I walked towards the park and to my surprise, a group of my friends were sitting on the curb. I gave a wave and they waved back. I shook hands with Shark, Little Jake and Outcast. Mariah stood and gave me a hug.

Outcast said, “It must be a year since I saw you last.”

“It could be,” I said, “I don’t remember.  How did you make out through the winter?”

“I had double pneumonia. Mind you, I get that every winter, it’s from working with asbestos when I was younger. Now I have a double hernia.  It sounds like ordering a coffee, ‘I’ll have a double, double please, to go.’ Thursday go to the doctor for the operations. The idea scares the shit out of me. I’ve never had an operation before. That’s why I’ve been putting it off. One I should have had done last year. Now the pain is so bad, I can’t put it off any longer.
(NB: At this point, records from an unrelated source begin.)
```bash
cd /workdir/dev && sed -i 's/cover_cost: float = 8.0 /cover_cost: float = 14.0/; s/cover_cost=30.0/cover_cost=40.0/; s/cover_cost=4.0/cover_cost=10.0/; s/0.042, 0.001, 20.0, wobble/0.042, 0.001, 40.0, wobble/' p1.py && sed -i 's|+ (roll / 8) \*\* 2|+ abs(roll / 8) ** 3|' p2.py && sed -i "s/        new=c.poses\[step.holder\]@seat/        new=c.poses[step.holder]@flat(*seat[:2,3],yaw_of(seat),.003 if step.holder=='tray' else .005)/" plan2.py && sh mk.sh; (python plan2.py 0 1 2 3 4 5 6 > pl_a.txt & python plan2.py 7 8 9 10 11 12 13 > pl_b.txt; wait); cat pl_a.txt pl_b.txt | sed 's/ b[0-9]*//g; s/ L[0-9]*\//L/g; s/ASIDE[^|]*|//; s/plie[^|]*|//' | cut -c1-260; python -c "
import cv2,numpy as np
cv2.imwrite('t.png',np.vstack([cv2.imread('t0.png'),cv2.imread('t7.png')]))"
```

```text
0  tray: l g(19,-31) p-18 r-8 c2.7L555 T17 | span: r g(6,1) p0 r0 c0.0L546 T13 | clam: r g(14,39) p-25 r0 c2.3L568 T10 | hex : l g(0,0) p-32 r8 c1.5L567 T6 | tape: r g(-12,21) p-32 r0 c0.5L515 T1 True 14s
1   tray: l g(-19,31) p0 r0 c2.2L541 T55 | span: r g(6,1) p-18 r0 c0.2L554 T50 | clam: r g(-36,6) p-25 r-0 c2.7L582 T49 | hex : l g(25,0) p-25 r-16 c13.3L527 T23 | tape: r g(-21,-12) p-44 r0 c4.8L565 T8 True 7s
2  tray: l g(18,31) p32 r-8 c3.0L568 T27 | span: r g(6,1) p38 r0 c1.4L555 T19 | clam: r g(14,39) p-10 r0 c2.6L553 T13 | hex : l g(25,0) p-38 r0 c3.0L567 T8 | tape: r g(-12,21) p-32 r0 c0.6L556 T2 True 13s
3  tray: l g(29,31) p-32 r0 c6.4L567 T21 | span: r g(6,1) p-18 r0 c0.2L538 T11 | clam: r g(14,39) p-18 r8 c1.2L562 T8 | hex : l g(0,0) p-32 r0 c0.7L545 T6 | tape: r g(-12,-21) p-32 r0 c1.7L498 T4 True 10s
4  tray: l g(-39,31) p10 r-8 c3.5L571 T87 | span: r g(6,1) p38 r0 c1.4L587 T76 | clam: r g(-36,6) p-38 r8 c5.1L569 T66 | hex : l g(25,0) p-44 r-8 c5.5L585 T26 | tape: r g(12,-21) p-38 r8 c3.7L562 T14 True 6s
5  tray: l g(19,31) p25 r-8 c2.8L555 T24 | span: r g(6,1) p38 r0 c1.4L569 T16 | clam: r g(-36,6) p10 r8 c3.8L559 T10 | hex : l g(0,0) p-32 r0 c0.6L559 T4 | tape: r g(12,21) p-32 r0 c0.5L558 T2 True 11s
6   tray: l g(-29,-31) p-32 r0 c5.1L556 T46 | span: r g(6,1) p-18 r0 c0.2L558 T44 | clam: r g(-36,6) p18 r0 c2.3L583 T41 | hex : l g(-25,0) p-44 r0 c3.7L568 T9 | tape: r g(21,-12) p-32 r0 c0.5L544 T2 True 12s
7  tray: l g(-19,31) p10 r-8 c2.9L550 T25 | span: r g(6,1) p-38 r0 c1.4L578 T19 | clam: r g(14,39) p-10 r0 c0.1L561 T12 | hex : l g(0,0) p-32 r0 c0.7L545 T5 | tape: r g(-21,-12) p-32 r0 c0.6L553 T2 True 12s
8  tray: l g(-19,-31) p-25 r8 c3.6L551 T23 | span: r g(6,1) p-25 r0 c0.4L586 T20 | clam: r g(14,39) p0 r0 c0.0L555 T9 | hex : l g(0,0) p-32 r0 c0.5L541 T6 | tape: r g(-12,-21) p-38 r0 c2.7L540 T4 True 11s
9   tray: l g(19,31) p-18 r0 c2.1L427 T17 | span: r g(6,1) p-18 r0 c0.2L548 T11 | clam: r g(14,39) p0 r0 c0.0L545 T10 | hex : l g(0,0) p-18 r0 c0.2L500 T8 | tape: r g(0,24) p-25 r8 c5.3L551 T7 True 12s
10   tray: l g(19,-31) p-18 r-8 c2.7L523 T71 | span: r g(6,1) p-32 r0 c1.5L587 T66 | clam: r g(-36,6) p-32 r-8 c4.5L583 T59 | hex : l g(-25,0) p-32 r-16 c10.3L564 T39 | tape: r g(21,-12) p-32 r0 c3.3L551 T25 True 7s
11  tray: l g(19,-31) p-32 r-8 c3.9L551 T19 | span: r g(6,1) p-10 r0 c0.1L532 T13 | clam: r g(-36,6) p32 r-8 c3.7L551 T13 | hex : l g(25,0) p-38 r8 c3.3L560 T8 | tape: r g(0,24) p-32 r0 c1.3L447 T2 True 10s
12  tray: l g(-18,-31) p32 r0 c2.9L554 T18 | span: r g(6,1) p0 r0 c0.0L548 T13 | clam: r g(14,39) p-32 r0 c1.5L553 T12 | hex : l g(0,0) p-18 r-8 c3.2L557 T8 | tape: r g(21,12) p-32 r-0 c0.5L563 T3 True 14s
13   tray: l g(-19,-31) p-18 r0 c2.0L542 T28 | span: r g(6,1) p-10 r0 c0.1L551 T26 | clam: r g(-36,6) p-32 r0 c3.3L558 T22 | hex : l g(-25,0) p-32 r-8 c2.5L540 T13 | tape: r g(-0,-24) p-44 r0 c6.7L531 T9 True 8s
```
“Did you hear what happened to Shark? I’ll let him tell you.”

Shark said, Irene and I had a home invasion last week by a motorcycle gang. They had the idea that I was cutting into some of their drug business. I’m a little fish, what you might call the bottom rung of the ladder, if I’m even on the ladder. I’m a junkie, I sell enough to get me through to the end of the month. I’m not any competition for them, in I don’t even sell near where I live. My customers are all from the suburbs.”

I said, “Someone must have ratted on you.”

“Yeah, that’s what happened. This woman said I was stealing some of her customers. That was bullshit. They asked me, ‘Where is your safe? Where’s your stash?’ I said, ‘I don’t have a safe. I got a few pills that’s all.’  I got a flashlight and showed them around the place, back to front, top to bottom. I asked them ‘Do you see any safe?’ It was Irene that gave up the money, four hundred bucks. The same thing happened the next night, another four hundred bucks.’

I asked, “Did either of you get hurt?’

“No, I guess we didn’t look like we were any kind of threat. They kicked the door down. Irene was shitting bricks. I asked them, ‘What are you going to do, kill us? I’m dying of AIDS, Irene has cancer, that’s how we get the marijuana and the Oxycontin, we have medical prescriptions for them.  Do what you want. I don’t care.’